— Почему же? Пока еще я здесь хозяин, мне позволительно высказывать собственную точку зрения. И я не возражаю против защиты пролетариев. Но тем не менее случай этот беспрецедентен. Я никогда не слышал, чтобы эти дела рассматривались с подобной скоропалительностью. Отсюда легко сделать вывод, что не обошлось без внушительной компенсации судебных издержек…
— Милостивый государь! Если вы не прекратите…
Гансберг откровенно усмехнулся:
— Что? Худшего, по всей вероятности, уже ничего нельзя сделать. Арест промысла — это та последняя капля, которая ломает спину верблюда…
Вечером все было кончено. А на следующий день Гансберг получил еще одно письмо, из Москвы. В нем оказалось всего несколько строк.
«Уважаемый г-н Гансберг!
Хотя Ваши дела идут успешно, компания Великой княгини Марии Павловны вторично предлагает Вам деловой контакт.
Мы связаны отсутствием подходящих отводов, но располагаем достаточными средствами. Фирма Гансберга и К° могла бы преуспеть на Ухте: для этого необходимо лишь Ваше желание. Если Вы имеете возможность посетить Москву, приглашаем Вас для деловой беседы по адресу: Биржевой проезд, 13…»

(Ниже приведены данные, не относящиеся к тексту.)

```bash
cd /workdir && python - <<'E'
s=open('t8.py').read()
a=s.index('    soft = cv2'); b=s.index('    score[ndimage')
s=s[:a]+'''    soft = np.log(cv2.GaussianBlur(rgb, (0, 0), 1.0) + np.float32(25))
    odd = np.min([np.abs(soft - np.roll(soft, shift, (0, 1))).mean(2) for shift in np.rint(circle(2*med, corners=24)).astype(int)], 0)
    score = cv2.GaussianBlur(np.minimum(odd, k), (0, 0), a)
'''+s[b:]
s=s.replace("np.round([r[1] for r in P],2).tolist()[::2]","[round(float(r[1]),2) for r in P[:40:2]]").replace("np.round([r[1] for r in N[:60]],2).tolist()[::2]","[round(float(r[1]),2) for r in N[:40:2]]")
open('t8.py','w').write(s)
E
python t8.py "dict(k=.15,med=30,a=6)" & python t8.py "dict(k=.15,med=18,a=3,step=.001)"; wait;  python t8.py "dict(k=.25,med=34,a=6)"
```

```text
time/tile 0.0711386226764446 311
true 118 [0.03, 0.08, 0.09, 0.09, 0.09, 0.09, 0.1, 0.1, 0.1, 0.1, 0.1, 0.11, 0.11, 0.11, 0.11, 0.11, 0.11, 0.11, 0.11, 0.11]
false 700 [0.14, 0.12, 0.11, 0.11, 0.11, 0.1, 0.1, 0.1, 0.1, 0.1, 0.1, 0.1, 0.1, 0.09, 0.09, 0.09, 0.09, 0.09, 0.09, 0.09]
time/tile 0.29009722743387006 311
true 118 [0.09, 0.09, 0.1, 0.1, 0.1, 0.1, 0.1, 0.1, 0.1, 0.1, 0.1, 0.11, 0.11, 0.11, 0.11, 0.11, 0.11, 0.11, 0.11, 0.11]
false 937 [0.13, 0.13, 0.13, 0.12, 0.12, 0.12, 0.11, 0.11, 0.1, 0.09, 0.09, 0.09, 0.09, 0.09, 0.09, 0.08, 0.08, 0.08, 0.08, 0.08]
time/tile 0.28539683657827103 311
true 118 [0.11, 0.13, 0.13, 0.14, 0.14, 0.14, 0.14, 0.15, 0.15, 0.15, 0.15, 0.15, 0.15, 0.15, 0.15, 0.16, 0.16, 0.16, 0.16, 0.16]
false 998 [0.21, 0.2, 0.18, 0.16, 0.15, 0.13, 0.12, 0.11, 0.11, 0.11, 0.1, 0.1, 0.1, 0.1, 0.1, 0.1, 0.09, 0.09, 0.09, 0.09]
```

— В старой, доброй Англии… это называлось конкуренцией, черт возьми! — вскричал Гансберг, потрясая кулаками. — Но разве это конкуренция? Это — грабеж, вероломство, уголовщина, все то, чем пользовались они во времена колонизации Африки и Австралии! Это — Конго, Нигер, черт возьми, но ведь все это вытворяют в Европейской России! И совсем неудивительно, что один из умных русских заводчиков, Савва Морозов, недавно ссужал большие деньги социал-демократам на революцию! Нечему удивляться!
Люция Францевна, верная спутница его, сидела молча и, уйдя в себя, как бы не слышала этих слов.
18. Цена
жизни
В воздухе носились запахи гари.
Где-то горели леса, и на многие версты вокруг растекались синие дымы, острый спиртовой душок паленого мха. Проводник почти не замечал этой тревожной горечи: здесь, в лесах, давно привыкли к летним пожарам. Новичков же неприятно беспокоила близость шалого огня, способного пожрать не только тысячи десятин накаленного солнцем, истекающего смолкой леса, но и путников, затерявшихся в этом зеленом океане.
Едва приметная звериная тропа петляла между кедров, кустарников и угрюмых еловых шатров. Все трое — Гарин, Сорокин и проводник — выбивались из сил. Они волокли на лямках по суше остроносую лодку уже четвертые сутки.
После того как им не удалось разыскать в лесах заповедное нефтяное озеро, о котором слышал когда-то Гарин, он решился на этот труднейший из маршрутов — перетащить лодку с кладью на верхнюю Пожму, куда не заходил ни один промышленник.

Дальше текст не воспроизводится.